Le secret professionnel

La divulgation à des tiers : les certificats médicaux

En cours de révision


CAS CLINIQUE
Mme Louise L., une jeune avocate, travaille dans un prestigieux cabinet de Montréal. En moins de 21 mois, elle a accumulé un nombre impressionnant d’heures de travail, se refusant repos et vacances tant la pression pour obtenir le poste permanent qu’elle convoite est forte. Vous mettez peu de temps à reconnaître l’épuisement professionnel chez elle. Comme elle craint d’être congédiée, Mme Louise L. vous demande de taire le diagnostic d’épuisement professionnel et vous remet le formulaire à remplir pour que l’assureur accepte de lui verser une compensation salariale.
Que faites-vous ?

Si le médecin doit respecter le secret professionnel, dans l’intérêt du patient, il doit également respecter sa propre intégrité, selon les articles 84 et 85 du  Code de déontologie des médecins :

« Le médecin doit s’abstenir d’inscrire, de produire ou d’utiliser des données qu’il sait erronées dans tout document, notamment tout rapport ou dossier médical ou de recherche. » (art. 84).

« Le médecin doit s’abstenir de délivrer à  quiconque et pour quelque motif que ce soit un certificat de complaisance ou des informations écrites ou verbales qu’il sait erronées. » (art. 85).

Même si l'on reconnaît le principe général que l’état de santé d’une personne fait partie intégrante de sa vie privée, lorsqu’un patient demande un certificat médical attestant de son état de santé, il consent implicitement à la divulgation de renseignements confidentiels pertinents le concernant.

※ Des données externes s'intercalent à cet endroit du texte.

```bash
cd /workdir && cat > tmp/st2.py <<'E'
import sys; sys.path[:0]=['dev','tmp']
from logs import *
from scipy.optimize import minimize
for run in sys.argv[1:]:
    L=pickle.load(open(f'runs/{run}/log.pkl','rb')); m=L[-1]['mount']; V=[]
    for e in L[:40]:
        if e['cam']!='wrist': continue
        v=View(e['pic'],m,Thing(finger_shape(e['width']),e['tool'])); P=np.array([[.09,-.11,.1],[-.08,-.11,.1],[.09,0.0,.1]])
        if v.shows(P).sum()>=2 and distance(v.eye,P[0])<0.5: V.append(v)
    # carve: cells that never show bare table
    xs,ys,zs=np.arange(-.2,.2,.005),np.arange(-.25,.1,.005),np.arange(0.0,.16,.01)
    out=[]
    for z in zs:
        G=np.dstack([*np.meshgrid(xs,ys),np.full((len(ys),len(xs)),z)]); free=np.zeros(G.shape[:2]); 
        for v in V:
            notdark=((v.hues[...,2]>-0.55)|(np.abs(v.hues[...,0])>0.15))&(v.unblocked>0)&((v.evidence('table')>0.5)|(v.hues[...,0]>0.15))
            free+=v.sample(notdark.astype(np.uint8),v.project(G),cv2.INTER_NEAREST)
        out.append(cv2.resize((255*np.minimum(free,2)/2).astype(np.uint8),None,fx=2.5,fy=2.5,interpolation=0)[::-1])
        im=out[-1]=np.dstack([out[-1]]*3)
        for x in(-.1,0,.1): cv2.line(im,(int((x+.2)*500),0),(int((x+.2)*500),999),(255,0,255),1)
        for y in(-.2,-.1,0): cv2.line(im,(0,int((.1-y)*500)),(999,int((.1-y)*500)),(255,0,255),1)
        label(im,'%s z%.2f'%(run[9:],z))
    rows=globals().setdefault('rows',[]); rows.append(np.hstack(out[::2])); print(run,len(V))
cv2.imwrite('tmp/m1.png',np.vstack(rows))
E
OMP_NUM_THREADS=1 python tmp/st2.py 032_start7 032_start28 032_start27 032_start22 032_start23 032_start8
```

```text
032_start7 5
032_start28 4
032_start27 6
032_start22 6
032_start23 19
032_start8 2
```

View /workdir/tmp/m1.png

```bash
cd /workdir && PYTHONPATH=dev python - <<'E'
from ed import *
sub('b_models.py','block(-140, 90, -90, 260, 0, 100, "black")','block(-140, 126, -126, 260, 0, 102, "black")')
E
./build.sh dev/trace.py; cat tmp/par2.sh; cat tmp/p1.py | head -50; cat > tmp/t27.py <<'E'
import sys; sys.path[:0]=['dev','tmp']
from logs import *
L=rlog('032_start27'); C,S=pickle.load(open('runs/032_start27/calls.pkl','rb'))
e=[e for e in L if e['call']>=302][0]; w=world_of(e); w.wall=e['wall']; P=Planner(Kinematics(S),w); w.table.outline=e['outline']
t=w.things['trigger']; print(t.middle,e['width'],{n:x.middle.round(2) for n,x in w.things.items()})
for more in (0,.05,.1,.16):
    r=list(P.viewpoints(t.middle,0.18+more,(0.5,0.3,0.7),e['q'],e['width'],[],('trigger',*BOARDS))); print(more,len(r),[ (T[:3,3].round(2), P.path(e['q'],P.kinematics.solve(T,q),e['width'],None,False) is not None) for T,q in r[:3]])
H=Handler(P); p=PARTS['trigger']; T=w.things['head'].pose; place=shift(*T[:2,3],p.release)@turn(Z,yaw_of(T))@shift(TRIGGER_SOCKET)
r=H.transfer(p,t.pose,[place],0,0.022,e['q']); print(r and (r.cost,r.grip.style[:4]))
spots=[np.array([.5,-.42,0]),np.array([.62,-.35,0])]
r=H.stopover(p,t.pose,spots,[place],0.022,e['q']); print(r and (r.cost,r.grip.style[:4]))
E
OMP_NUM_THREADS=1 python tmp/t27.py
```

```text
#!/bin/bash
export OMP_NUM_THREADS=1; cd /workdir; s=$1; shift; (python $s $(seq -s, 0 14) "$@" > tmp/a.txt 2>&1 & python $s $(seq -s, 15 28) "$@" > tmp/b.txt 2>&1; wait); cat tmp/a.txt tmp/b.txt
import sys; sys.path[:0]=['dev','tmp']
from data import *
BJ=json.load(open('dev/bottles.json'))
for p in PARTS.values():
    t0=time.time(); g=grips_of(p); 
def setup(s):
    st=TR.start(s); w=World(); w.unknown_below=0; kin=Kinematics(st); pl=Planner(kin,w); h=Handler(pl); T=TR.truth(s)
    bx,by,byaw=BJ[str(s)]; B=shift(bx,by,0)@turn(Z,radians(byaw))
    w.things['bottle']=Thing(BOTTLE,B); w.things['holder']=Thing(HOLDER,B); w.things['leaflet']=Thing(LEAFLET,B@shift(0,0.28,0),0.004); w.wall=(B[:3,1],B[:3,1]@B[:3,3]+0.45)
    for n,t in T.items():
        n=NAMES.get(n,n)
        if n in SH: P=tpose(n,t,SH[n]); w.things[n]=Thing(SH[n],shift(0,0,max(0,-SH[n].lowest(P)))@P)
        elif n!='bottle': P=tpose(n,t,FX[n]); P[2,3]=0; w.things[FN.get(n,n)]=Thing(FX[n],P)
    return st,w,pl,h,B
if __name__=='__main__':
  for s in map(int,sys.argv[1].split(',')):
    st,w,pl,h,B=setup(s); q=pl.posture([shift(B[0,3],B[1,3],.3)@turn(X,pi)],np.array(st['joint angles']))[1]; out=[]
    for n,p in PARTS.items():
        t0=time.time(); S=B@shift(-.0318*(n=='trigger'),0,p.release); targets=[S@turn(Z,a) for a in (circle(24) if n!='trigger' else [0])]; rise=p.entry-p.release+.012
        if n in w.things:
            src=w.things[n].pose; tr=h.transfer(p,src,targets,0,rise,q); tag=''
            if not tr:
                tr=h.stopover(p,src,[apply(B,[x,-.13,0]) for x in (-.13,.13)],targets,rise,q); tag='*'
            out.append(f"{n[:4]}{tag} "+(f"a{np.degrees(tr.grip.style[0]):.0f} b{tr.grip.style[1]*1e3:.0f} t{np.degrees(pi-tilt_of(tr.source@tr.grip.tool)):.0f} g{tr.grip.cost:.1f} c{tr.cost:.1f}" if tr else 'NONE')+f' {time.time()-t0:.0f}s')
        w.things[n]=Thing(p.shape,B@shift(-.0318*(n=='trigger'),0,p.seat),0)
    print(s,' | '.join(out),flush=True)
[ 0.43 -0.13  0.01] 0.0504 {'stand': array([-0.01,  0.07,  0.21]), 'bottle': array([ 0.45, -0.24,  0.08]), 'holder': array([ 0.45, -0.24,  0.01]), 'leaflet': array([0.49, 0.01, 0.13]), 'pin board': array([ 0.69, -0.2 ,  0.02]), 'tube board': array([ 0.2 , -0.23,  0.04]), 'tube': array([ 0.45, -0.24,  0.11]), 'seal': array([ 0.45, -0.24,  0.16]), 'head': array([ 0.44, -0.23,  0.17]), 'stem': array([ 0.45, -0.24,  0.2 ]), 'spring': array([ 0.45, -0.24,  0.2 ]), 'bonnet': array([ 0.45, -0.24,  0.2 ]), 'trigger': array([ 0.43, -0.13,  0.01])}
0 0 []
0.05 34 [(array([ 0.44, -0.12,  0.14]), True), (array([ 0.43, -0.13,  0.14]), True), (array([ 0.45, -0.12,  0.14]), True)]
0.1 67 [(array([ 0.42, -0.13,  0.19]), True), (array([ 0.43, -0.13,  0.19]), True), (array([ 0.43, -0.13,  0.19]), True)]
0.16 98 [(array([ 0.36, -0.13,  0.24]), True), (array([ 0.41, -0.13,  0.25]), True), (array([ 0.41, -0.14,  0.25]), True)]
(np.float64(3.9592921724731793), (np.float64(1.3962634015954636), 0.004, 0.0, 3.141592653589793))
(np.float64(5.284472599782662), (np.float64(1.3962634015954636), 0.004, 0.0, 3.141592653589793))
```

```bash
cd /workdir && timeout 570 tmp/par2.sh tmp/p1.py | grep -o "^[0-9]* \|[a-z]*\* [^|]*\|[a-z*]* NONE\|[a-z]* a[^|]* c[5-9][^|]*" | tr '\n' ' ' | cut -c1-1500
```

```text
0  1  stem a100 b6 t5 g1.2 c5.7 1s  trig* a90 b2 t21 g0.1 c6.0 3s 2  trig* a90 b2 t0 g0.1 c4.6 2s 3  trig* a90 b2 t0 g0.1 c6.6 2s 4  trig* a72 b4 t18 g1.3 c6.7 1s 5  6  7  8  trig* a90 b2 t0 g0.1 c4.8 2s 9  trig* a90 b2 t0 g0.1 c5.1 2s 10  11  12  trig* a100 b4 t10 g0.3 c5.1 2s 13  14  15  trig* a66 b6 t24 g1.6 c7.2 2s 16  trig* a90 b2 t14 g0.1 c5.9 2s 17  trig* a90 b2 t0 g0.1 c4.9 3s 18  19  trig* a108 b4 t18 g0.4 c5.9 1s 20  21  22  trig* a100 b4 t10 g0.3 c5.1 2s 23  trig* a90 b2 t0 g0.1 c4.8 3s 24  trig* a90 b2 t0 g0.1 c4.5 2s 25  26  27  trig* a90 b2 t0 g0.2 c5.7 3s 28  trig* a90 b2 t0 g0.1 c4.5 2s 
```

Il ne peut pas invoquer son droit à la confidentialité pour obliger le médecin à cacher, par exemple, le motif ou la durée d’un congé aux personnes qui l’emploient et auprès de qui il s’est engagé.

Par contre, l’employeur qui exige un billet médical (attestation d’absences) doit pouvoir démontrer que cette information lui est nécessaire pour l’exécution du contrat de travail. Plus précisément, il doit démontrer que l’intérêt légitime de l’entreprise a préséance sur les droits accordés aux personnes par la Charte des droits et libertés de la personne du Québec, dans les cas d’absentéisme fréquent ou pour une absence de longue durée, par exemple. Toutefois, lorsque l’employeur agit à titre d’assureur, il a le droit de demander tous les renseignements pertinents lui permettant de déterminer s’il indemnisera ou non son employé pour son absence. D’ailleurs, si l’arrêt de travail de l’employé fait suite à un accident de travail, l’employeur reçoit une copie des certificats médicaux relatifs à l’accident, conformément aux lois et aux règlements régissant la Commission de la santé et de la sécurité du travail (CSST).

Le certificat médical doit donc attester de l’état de santé du patient et ne contenir que les renseignements pertinents. Il doit indiquer la date du début et, si possible, la date de la fin de l’invalidité ainsi que le type d’invalidité. Le diagnostic justifiant l’incapacité de travailler doit y figurer, à condition que la divulgation de cette information soit autorisée par le patient, nécessaire à l’employeur pour l’exécution du contrat de travail ou pertinente pour l’assureur.

Que la divulgation de renseignements soit faite à des proches ou dans un certificat médical, il faut toujours se rappeler que l’écoute et le dialogue devraient permettre au médecin et au patient d’entretenir une relation professionnelle qui tienne compte de leur point de vue respectif. Le médecin doit éviter le piège du « certificat de complaisance ». Dans sa démarche, il appartient plutôt au patient d’utiliser les recours mis à sa disposition. Le cas échéant, son médecin pourra témoigner en tant que médecin traitant (et non à titre d’expert).

Vous avez rassuré Mme Louise L. et éclairci avec elle la demande de l’assureur. Vous avez convenu de remplir le formulaire avec discrétion mais en toute franchise. La patiente accepte cette option.

Grâce à vos traitements, elle recouvre la santé au bout de quelque temps et reprend progressivement son travail. Les premières semaines de réintégration se passent bien, ce qui permet à Mme Louise L. de recommencer rapidement à travailler à temps plein. Elle reçoit une évaluation favorable lui confirmant qu’elle a retrouvé toutes ses capacités. Vous l’estimez bien rétablie.